To check the reliability of the coefficients, we estimated an additional model with TBR as a proxy for IR. The results are in line with the above models. Table 7 reported that IR has a positive and significant effect on the ER in all models. Similarly, an increase in INF and MSG will cause ER to increase (currency depreciation). Lastly, the impact of GDP is positive and statistically significant in models 2 and 3 but insignificant in model 1 (see Table 7). This implies that an increase in GDP will depreciate the domestic currency. Again, the inflation is found to be dominant determinant of ER fluctuations as compared to other explanatory variables incorporated into the analysis. The error-correction term is again negative and significant, implying that equilibrium will be corrected by 81.1% per month.

**Table**** 7**. Results of ARDL, FMOLS and DOLS (TBR as a Proxy for Interest Rate).

**Note:** Figures in parentheses are *t-*statistic values. *, ** and *** indicate statistical significance at the 1%, 5% and 10% levels, respectively.

**Conclusion**

The IR and ER nexus has long been a focus of researchers and policymakers. This study attempts to examine the impact of IR on ER in the case of the world’s five emerging market economies, namely, Brazil, Russia, India, China and South Africa (BRICS), using the monthly data from 1999 (M02) to 2021 (M08). For the empirical exercise, the PARDL model developed by Shin et al. (2014), FMOLS developed by Pedroni (2001) and DOLS developed by Stock and Watson (1993) were incorporated to ensure the relationship among the variables. In addition to IR, the possible impact of inflation, money supply and GDP is also estimated. Incorporating the monthly data from 1999 (M02) to 2021 (M08) the results suggested that IR impacts ER positively, meaning that an increase in IR will increase ER (increase in ER implies currency depreciation). However, the impact of all other explanatory variables is also positive and statistically significant in the long run.

*Policy Implications*

The findings of this article lead to some important policy implications. It shows that an increase in IR attracts more foreign capital flows, increasing the demand for domestic currency and ER appreciation, which affects the country’s net exports and imports (trade balance), domestic investment and overall macroeconomic scenario. Thus, monitoring the IR and ER becomes crucial for the efficiency of monetary policy.

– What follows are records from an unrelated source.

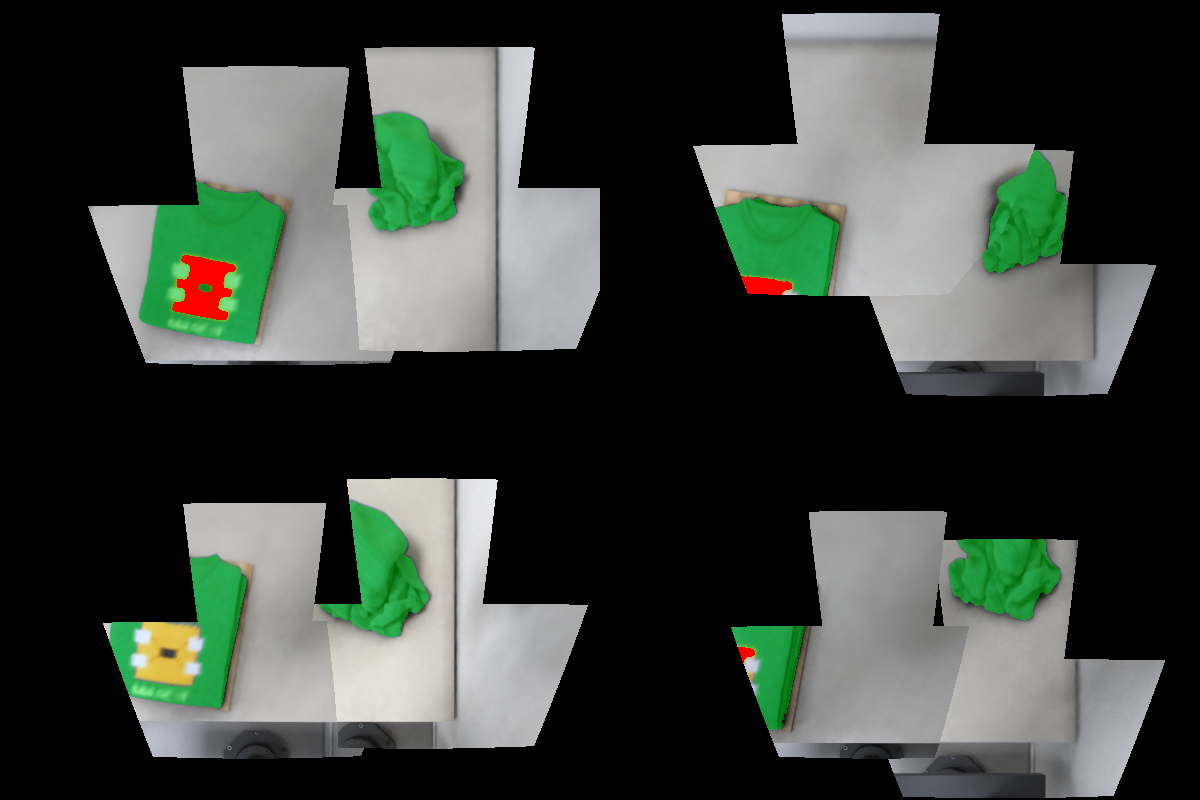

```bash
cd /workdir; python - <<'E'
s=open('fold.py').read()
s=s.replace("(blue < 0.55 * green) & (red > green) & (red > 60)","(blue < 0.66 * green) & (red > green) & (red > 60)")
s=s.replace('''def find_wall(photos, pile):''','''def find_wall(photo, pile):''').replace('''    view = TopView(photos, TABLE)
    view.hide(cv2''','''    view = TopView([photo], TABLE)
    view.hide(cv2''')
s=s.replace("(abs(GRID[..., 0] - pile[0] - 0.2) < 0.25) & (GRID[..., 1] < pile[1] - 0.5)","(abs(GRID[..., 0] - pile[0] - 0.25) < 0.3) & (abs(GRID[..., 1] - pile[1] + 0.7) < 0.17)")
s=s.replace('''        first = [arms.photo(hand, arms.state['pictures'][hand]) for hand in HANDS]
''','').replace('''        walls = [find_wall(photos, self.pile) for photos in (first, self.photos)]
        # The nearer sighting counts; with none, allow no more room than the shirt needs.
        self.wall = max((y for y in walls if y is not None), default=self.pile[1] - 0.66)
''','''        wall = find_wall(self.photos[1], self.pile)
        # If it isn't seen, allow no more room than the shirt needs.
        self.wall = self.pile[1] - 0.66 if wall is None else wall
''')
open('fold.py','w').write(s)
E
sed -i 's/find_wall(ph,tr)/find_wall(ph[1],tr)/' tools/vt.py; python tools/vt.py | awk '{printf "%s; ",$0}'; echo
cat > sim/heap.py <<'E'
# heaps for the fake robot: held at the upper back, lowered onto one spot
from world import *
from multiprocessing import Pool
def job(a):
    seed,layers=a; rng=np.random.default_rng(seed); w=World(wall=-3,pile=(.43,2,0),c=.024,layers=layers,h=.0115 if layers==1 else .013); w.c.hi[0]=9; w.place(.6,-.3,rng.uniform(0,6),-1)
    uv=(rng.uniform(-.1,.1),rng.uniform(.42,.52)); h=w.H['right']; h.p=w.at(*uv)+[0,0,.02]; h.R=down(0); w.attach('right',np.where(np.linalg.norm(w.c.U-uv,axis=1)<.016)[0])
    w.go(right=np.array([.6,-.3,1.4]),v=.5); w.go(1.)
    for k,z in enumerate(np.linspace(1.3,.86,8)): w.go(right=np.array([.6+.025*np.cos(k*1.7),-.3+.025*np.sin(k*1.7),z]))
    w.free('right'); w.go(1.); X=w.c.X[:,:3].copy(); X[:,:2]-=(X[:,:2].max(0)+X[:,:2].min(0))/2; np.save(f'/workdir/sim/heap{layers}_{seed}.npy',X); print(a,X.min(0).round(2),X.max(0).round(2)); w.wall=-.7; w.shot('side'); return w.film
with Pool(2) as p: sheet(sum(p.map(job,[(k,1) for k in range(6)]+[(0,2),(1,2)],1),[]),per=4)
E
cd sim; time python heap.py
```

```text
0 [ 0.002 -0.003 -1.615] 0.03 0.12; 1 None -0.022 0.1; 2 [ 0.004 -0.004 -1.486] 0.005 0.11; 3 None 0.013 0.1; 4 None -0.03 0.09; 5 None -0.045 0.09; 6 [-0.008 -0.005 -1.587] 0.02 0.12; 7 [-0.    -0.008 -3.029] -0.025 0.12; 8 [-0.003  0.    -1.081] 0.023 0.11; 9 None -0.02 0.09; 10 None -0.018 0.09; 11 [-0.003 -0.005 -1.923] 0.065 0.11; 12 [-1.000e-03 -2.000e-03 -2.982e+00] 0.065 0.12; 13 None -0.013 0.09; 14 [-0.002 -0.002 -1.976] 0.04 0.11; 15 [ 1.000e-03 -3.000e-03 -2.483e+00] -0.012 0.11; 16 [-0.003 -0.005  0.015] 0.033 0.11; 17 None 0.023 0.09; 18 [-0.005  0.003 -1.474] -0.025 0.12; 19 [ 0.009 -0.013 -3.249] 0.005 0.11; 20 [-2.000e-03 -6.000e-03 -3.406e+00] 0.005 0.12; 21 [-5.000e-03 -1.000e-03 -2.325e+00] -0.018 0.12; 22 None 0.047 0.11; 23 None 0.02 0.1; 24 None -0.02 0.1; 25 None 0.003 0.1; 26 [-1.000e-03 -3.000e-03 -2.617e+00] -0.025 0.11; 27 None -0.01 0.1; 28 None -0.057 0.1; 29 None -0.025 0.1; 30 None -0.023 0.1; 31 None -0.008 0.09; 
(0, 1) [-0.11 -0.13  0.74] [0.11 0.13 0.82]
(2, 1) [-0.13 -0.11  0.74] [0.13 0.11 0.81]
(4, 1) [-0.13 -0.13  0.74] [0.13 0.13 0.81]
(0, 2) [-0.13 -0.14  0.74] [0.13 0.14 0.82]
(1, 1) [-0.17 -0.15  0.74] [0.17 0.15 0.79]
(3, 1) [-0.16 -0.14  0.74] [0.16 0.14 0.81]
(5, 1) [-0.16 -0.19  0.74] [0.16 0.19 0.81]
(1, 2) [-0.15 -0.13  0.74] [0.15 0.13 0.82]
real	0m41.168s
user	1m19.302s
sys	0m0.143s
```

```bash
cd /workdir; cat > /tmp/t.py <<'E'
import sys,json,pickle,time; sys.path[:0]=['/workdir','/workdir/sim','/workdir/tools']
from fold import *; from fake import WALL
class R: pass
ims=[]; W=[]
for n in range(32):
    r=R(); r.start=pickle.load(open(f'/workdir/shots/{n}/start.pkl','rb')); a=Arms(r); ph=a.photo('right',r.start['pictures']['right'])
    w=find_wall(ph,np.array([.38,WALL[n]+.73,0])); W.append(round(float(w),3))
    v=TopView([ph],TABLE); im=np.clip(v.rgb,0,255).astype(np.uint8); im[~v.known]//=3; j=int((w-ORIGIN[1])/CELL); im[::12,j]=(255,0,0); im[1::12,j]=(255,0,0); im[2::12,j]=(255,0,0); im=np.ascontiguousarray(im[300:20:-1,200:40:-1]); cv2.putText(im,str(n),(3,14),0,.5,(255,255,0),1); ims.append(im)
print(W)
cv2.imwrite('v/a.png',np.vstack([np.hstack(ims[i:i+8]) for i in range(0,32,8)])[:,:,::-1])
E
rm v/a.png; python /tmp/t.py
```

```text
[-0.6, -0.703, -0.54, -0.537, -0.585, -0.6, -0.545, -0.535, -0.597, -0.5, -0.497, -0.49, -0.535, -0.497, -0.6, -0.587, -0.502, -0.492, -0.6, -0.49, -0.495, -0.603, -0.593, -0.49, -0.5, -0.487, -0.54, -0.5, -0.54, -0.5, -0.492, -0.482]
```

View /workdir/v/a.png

**Declaration of Conflicting Interests**

The authors declared no potential conflicts of interest with respect to the research, authorship and/or publication of this article.

**Funding**

The authors received no financial support for the research, authorship and/or publication of this article.

**ORCID iD**

Aijaz Ahmad Bhat https://orcid.org/0000-0001-9835-5691

**Notes**

- More specifically, MG assumes that intercepts, slope coefficients (both short-run and long-run) and error variances are allowed to vary across panel members. On the other hand, PMG estimator allows intercepts, error variances and short-run coefficients to vary, whereas the long-run coefficients are assumed to be uniform.
- The choice of data period is made based on data availability.